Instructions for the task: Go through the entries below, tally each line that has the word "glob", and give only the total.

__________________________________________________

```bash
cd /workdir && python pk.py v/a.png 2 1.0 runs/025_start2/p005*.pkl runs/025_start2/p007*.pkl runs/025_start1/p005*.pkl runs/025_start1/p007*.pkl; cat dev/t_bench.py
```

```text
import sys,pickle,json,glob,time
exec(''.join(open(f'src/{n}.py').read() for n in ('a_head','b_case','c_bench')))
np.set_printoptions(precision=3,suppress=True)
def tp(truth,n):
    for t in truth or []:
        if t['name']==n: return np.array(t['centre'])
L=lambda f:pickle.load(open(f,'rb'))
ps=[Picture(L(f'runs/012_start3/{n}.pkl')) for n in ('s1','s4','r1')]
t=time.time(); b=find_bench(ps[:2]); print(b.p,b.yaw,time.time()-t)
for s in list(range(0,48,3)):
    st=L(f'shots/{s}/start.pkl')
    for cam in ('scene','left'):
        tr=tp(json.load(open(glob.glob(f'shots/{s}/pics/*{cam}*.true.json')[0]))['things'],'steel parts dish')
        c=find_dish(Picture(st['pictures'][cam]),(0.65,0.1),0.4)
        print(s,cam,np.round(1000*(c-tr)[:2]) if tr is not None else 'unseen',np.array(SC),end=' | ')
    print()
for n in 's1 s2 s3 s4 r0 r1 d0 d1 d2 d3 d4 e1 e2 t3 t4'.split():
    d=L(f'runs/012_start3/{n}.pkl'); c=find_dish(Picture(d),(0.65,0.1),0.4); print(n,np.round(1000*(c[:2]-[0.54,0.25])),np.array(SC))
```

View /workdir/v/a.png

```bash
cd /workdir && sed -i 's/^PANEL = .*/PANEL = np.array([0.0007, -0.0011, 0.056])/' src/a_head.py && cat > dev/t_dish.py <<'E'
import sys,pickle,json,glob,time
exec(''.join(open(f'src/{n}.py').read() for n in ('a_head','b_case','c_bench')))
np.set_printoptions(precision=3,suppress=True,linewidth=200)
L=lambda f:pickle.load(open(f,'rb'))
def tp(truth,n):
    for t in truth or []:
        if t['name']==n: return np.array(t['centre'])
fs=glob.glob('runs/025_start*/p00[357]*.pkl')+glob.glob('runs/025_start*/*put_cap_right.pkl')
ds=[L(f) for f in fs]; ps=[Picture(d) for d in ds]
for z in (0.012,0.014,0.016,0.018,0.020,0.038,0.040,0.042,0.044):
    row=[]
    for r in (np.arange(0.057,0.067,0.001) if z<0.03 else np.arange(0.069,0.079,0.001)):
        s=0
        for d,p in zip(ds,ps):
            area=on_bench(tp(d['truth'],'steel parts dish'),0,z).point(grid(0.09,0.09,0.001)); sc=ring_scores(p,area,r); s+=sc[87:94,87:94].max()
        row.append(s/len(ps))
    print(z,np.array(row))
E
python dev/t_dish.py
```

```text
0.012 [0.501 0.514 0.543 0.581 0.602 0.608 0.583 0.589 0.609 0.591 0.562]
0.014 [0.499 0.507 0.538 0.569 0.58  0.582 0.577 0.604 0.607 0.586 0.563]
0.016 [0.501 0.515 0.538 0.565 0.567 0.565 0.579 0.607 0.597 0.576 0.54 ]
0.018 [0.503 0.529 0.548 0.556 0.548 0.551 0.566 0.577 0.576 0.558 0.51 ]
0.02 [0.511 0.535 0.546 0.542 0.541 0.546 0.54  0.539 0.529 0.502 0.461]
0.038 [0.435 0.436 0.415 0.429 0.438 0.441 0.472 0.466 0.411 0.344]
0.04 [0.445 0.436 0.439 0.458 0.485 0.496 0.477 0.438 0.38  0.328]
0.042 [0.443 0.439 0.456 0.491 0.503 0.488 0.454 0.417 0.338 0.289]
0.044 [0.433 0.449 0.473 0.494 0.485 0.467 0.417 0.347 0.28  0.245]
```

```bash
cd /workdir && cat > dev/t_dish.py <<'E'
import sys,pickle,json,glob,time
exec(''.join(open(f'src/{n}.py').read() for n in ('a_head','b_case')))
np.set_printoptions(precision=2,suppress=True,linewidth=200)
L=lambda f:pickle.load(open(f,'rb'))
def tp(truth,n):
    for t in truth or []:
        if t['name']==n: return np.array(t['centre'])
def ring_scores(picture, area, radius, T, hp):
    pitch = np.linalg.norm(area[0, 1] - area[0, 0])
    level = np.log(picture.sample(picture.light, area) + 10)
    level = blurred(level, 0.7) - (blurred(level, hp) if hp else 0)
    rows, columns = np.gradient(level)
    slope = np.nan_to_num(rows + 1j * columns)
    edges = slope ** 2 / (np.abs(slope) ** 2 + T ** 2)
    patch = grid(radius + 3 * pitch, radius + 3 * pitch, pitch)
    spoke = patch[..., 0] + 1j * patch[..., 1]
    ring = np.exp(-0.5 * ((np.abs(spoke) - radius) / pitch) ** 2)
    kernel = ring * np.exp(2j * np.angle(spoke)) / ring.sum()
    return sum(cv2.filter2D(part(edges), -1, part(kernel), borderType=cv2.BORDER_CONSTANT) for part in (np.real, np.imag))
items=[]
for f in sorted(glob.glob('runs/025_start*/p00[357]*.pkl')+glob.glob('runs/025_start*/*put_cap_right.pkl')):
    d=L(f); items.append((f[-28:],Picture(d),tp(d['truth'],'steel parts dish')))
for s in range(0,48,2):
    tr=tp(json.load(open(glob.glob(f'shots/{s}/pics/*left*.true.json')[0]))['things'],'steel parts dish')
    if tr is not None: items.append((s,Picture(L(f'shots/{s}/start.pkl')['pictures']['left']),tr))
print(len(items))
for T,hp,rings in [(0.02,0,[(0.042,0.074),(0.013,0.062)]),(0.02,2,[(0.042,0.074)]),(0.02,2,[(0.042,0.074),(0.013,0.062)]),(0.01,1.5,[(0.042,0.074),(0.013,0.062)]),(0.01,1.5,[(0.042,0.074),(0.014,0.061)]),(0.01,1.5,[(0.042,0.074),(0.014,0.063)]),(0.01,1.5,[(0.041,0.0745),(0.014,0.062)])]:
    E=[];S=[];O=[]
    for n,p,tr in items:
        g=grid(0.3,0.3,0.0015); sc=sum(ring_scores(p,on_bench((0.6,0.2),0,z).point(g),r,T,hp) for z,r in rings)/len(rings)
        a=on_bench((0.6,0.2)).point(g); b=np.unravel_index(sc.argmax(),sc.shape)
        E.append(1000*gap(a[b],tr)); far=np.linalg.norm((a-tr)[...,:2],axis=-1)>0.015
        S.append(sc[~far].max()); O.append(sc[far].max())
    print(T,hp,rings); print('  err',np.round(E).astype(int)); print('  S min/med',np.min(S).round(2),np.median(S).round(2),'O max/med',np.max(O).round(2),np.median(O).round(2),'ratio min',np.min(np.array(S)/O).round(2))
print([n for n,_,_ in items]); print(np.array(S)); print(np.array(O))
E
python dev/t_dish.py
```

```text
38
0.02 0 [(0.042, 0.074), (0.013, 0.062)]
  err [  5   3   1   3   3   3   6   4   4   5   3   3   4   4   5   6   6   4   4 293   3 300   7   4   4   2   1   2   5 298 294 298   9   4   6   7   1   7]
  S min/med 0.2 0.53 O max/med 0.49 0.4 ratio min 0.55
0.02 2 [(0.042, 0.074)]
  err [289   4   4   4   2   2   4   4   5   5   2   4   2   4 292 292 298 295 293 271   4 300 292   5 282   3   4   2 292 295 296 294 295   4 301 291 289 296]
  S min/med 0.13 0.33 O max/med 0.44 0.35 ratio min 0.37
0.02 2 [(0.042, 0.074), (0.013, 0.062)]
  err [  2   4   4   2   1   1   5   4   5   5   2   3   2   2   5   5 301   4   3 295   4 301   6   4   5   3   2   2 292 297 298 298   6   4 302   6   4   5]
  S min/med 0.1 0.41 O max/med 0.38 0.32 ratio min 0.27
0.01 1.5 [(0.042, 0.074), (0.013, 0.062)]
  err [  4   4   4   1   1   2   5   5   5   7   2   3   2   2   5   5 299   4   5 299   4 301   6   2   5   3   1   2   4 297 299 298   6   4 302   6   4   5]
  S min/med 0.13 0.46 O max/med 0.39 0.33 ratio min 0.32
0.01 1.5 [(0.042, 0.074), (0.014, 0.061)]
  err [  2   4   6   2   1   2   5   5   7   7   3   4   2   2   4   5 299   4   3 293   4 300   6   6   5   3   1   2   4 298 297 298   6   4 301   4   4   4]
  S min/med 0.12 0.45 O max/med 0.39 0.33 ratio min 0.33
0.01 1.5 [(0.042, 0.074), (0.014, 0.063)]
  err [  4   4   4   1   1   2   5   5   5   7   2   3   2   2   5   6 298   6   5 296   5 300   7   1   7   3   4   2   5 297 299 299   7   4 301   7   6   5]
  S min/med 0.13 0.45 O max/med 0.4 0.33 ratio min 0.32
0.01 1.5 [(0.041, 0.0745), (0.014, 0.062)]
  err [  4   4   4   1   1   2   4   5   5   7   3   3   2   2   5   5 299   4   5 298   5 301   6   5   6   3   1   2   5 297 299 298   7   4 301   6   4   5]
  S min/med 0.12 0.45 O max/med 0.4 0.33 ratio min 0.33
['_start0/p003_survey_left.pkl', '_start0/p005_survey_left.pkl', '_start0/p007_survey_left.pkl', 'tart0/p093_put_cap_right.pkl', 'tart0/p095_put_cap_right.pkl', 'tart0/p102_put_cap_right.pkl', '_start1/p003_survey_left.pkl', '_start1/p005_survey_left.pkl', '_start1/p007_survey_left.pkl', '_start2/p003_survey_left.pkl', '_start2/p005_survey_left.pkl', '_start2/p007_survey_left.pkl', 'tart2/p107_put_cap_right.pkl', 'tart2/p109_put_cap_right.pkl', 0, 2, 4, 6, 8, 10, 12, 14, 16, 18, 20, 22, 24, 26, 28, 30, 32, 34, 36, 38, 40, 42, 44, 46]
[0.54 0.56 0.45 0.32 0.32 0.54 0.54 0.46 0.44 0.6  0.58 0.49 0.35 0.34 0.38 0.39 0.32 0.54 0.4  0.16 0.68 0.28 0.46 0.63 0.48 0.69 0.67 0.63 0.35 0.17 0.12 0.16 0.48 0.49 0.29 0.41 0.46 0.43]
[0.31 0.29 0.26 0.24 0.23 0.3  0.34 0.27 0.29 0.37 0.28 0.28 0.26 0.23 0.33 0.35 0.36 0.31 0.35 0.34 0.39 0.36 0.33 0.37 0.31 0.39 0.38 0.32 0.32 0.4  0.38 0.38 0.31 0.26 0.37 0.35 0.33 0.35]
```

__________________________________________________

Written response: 7